To give you a thorough understanding of serverless architectures, you’re going to build a serverless application. Specifically, you’ll build a video-sharing website, a YouTube mini clone, which we’ll call 24-Hour Video. This application will have a website with user registration and authentication capabilities. Your users will be able to watch and upload videos. Any videos uploaded to the system will be transcoded to different resolutions and bitrates so that people on different connections and devices will be able to watch them. You’ll use a number of AWS services to build your application, including AWS Lambda, S3, Elastic Transcoder, SNS, and non-AWS services such as Auth0 and Firebase. In this chapter, we’ll focus on building your serverless pipeline for transcoding uploaded videos.
Before we jump in to the nitty-gritty of the chapter, let’s step ahead and look at what you’re going to accomplish by the time you get to the final chapter. Figure 3.1 shows a 10,000-foot view of the major components you’re going to develop. These include a transcoding pipeline, a website, and a custom API. At the end, you’ll also have a full-fledged system with a database and a user system.

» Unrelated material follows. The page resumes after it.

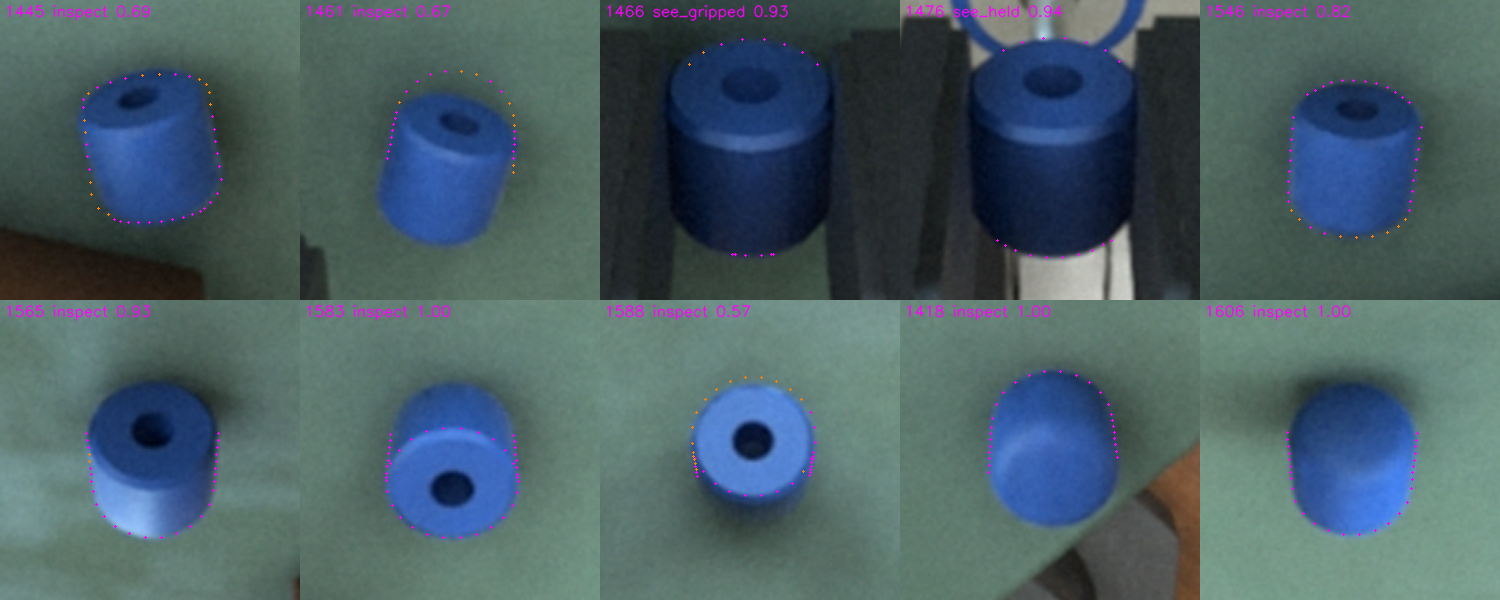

The website you’re going to build will look like figure 3.2. Videos uploaded by your users will be shown on the main page. Your users will be able to click any video and play it.
The overall purpose of building 24-Hour Video throughout the book is threefold:
Before you begin, however, you need to set up your machine, install the necessary tooling, and configure a few services in AWS. Details for that process are in appendix B, “Installation and setup.” Go through appendix B first, and then come back here to begin your adventure!
You’re going to build an important part of your system in this chapter: an event-driven pipeline that will take uploaded videos and encode them to different formats and bitrates. 24-Hour Video will be an event-driven, push-based system where the workflow to encode videos will be triggered automatically by an upload to an S3 bucket. Figure 3.3 shows the two main components you’re going to work on.
A quick note about AWS costs: most of AWS services have a free tier. By following the 24-Hour Video example, you should stay within the free tier of most services. Elastic Transcoder, however, is likely to be the one that costs a little. Its free tier includes 20 minutes of SD output and 10 minutes of HD (720p or above) output per month (a minute refers to the length of the source video, not transcoder execution time). As usual, costs are dependent on the region where Elastic Transcoder is used. In the eastern part of the United States, for example, the price for 1 minute of HD output per month is $.03. This makes a 10-minute source file cost 30 cents to encode. Elastic Transcoder pricing for other regions can be found at https://aws.amazon.com/elastictranscoder/pricing/.
The S3 free tier allows users to store 5 GB of data with standard storage, issue 20,000 GET requests and 2,000 PUT requests, and transfer 15 GB of data out each month. Lambda provides a free tier with 1M free requests and 400,000 GB-seconds of compute time. You should be well within the free tiers of those services with your basic system.
The following are the high-level requirements for 24-Hour Video:
To make things simpler to manage, you’ll set up a build and deployment system using the Node Package Manager (npm). You’ll want to do it as early as possible to have an automated process for testing, packaging Lambda functions, and deploying them to AWS. You will, however, temporarily set aside other developmental and operational aspects such as versioning or deployment and come back to them later.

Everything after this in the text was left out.